Conquering the Pacific

At just 11 feet, Seasats’ uncrewed Lightfish is conquering 7,000+ miles of unforgiving Pacific waters, pushing modern nautical operations to new limits. Already having sailed over 2,500 miles in 10 weeks to the shores of Honolulu, Lightfish Hull 36 is set to continue its lone voyage across the Pacific in what truly is a monumental feat of mechanical endurance and engineering capability. Broadcasting live with DeepWater Exploration’s exploreHD cameras and advanced sensors from a selection of 35+ payloads, the Lightfish is able to transmit real-time data throughout multi-month missions, displaying the potential of solar-driven autonomy in vast, unpredictable waters. As Hull 36 nears Japan, it ushers in an era where the ocean no longer relies on captains, but rather cutting-edge technology.

Engineering Autonomy: The Lightfish Story

Though now West Coast-based, Seasats traces its roots to Rhode Island, known as the “sailing capital of the world” for its maritime history. Amid the salty air, childhood friends Mike Flanigan, Max Kramers, and Dylan Rodriguez — all future engineers with a passion for sailing — joked about the idea of sending a “message in a bottle” across the Atlantic to Spain. What initially seemed like a far-fetched idea quickly gained lots of support, and in 2013 the team developed their first prototype vessel, the SCOUT.

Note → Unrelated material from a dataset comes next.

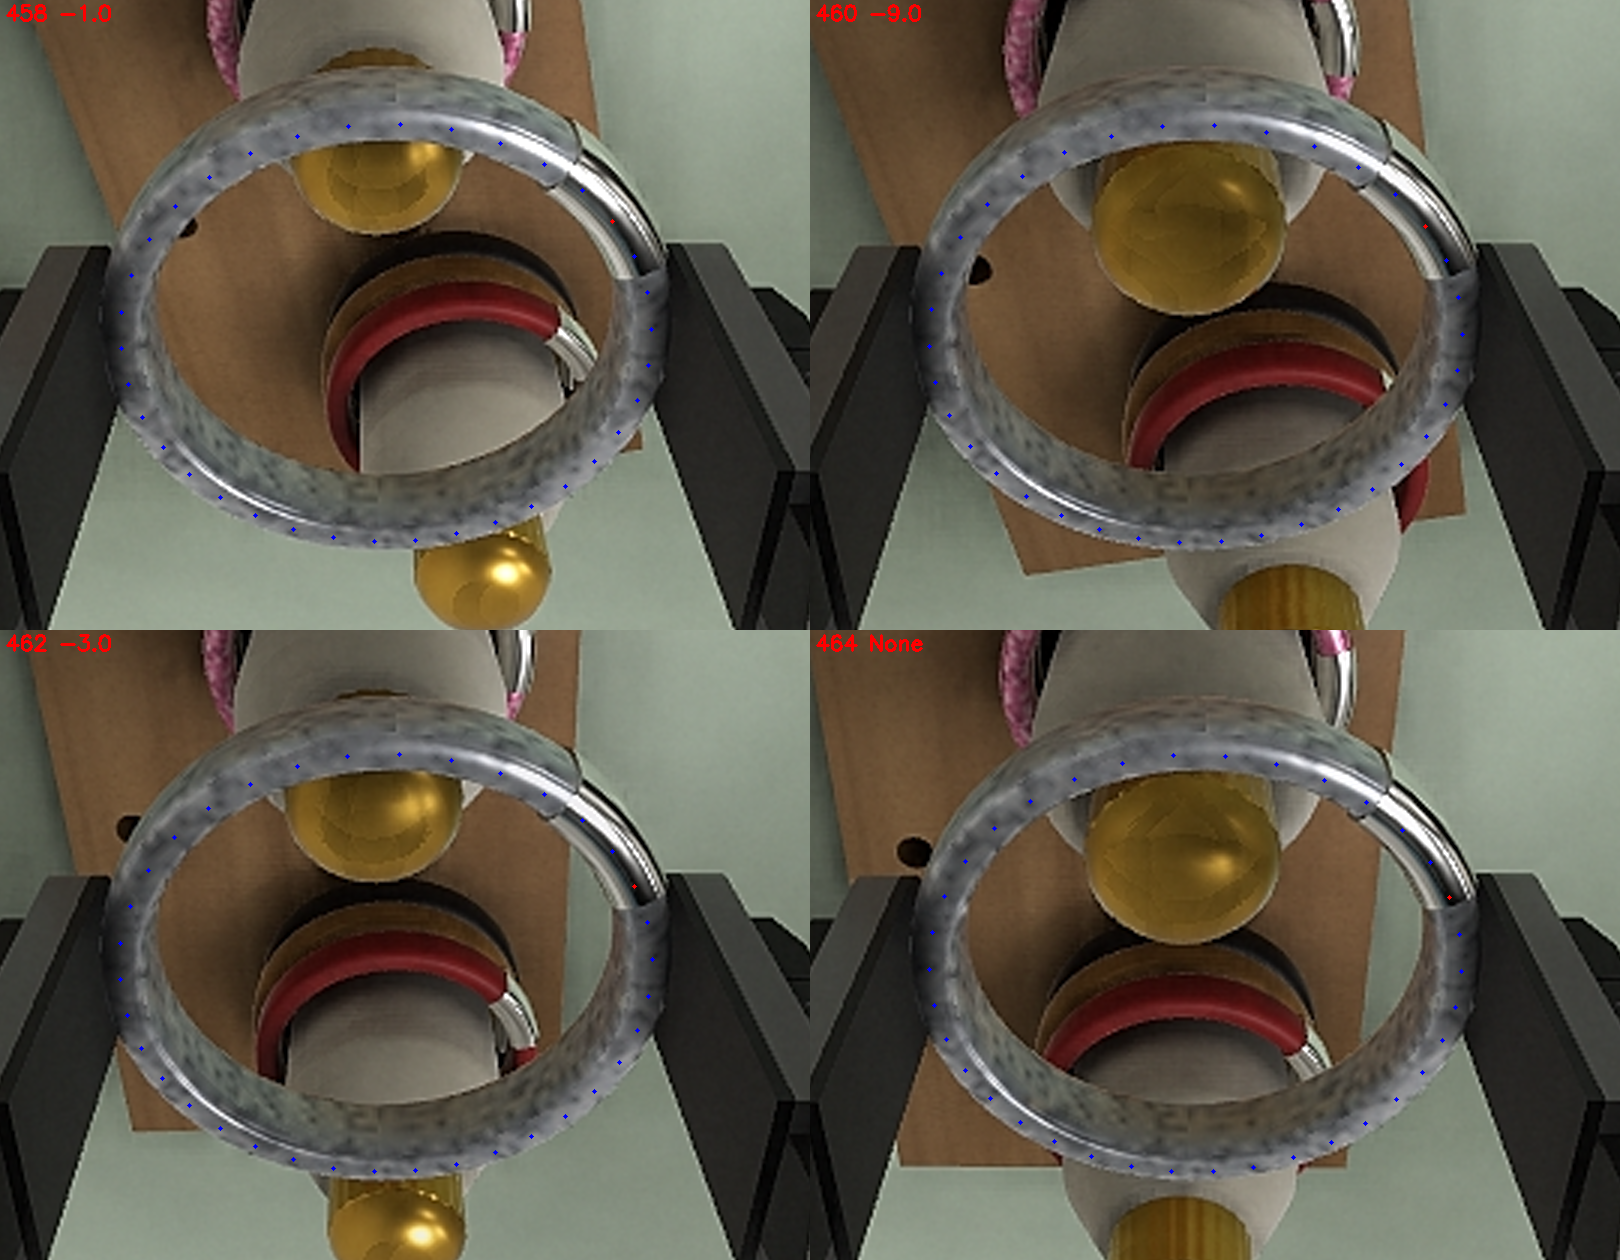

The prototype went on to set a record for distance traveled by an uncrewed vessel, but unfortunately never reached Spain, going offline after 1,300 miles (incidentally, very close to where the Titanic sank). Even then, the story gained media attention, revealing rising demand for uncrewed vessels among researchers and maritime industries. 

Nearly a decade later, Seasats was founded in San Diego, a thriving hub of naval innovation with Pacific access. The core mission remained the same: automating ocean operations beyond human limits.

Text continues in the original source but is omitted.